Most studies report such an association but its strength has varied among studies.
Many earlier reviews and meta-analyses had significant limitations, including use of unadjusted data from observational studies, and not assessing heterogeneity (variation in study outcomes) and the effect of publication bias1. A more recent meta-analysis of over 40 citations found an association between PPI use and CDI (O.R. 1.51, 95% CI, 1.26–1.83) adjusting for publication bias, but the association was weakened by the presence of significant heterogeneity in the published studies1. For the general population, the strength of the association was relatively weak (number needed to harm [NNTH] 3925 at 1 year), while for hospitalized patients it was much stronger (NNTH 50 at 2 weeks).
It is unclear how PPIs might increase risk of CDI as C. difficile spores are not killed by gastric acid2. They may interfere with the killing of the vegetative form of C. difficile by inhibiting gastric acid secretion or may delay gastric emptying with associated high intragastric bile salts which may trigger spore germination in the stomach; neither hypothesis has been proven, however2. Although a causal relationship has not been proven, judicious use of PPIs in high risk patients for CDI is advised.

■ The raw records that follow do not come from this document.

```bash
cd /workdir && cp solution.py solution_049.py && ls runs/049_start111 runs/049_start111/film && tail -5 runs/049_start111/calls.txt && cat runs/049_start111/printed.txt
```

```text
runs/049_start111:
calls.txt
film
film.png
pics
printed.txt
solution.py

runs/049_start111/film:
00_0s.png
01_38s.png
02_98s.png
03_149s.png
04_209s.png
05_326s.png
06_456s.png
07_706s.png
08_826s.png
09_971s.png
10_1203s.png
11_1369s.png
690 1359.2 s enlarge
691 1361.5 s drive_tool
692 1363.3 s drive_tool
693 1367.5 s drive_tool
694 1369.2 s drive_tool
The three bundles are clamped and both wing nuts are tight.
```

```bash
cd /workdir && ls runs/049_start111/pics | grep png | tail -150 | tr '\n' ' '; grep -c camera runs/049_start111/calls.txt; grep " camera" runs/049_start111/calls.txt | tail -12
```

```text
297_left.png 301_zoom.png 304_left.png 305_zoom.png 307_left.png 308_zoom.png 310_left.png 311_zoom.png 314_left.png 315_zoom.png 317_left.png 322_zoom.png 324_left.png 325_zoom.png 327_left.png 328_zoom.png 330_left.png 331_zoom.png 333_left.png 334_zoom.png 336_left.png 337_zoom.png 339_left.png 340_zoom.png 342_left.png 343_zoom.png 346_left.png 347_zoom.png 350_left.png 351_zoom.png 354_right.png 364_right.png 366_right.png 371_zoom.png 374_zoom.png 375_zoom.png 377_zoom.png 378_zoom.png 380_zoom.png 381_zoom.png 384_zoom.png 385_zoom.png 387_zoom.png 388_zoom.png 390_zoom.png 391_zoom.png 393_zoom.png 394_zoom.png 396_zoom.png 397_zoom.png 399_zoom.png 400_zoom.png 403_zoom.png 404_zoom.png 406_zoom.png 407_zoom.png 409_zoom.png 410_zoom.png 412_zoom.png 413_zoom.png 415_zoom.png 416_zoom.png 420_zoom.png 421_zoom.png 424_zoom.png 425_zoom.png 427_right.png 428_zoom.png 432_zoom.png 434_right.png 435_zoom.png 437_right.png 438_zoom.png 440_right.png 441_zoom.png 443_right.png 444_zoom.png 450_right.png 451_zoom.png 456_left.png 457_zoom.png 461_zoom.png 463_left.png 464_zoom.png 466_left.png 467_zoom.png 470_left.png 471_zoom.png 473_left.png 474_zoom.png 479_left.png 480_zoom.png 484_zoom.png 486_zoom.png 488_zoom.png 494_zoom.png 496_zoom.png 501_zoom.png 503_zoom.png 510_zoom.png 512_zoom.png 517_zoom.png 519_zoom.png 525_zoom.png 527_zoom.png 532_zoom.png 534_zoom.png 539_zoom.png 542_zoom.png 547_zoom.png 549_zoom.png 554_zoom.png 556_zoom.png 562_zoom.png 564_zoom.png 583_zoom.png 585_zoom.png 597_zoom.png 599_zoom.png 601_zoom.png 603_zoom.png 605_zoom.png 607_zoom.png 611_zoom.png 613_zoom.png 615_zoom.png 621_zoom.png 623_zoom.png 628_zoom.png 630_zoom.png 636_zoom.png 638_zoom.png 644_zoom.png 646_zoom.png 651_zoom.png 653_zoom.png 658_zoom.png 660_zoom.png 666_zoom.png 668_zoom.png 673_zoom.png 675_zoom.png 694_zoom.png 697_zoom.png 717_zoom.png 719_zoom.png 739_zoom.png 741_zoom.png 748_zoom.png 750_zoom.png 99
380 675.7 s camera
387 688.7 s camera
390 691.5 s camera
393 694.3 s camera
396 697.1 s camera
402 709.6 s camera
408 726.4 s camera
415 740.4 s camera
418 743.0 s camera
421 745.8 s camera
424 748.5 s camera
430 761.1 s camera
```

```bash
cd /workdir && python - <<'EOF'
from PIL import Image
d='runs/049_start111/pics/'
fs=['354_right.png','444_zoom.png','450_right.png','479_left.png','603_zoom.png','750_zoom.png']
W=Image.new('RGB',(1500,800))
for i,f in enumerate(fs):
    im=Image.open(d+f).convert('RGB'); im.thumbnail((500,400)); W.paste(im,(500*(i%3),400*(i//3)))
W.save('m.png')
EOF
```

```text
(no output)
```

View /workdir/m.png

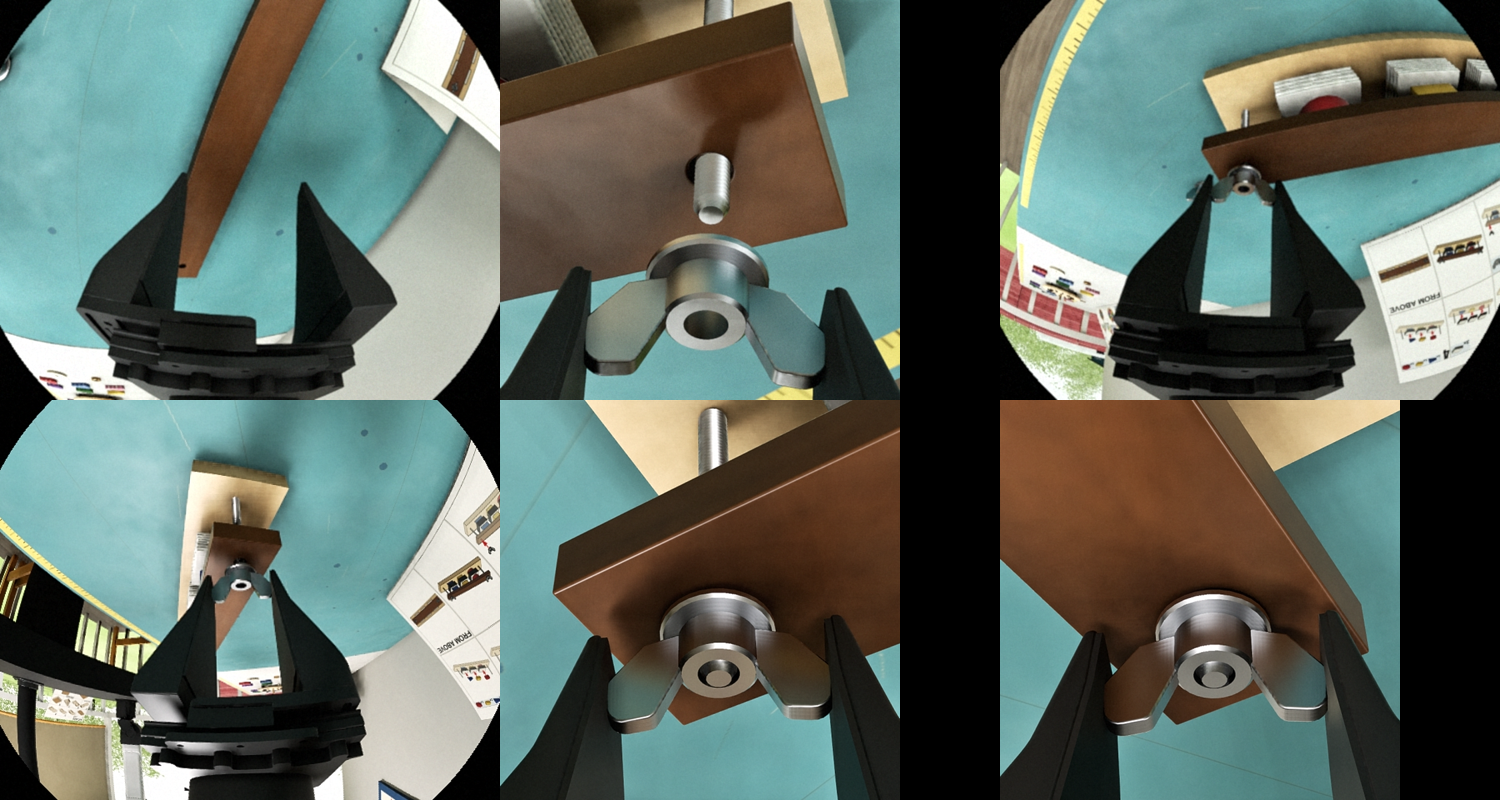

- Tleyjeh IM, Bin Abdulhak AA, Riaz M, et al. (2012) Association between proton pump inhibitor therapy and Clostridium difficile infection: A contemporary systematic review and meta-analysis. PLoS ONE 2012; 7: e50836.
- Nerandzic MM, Pultz MJ, Donskey CJ. Examination of potential mechanisms to explain the association between proton pump Inhibitors and Clostridium difficile infection. Antimicrob Agents Chemother 2009;53(10): 4133–4137.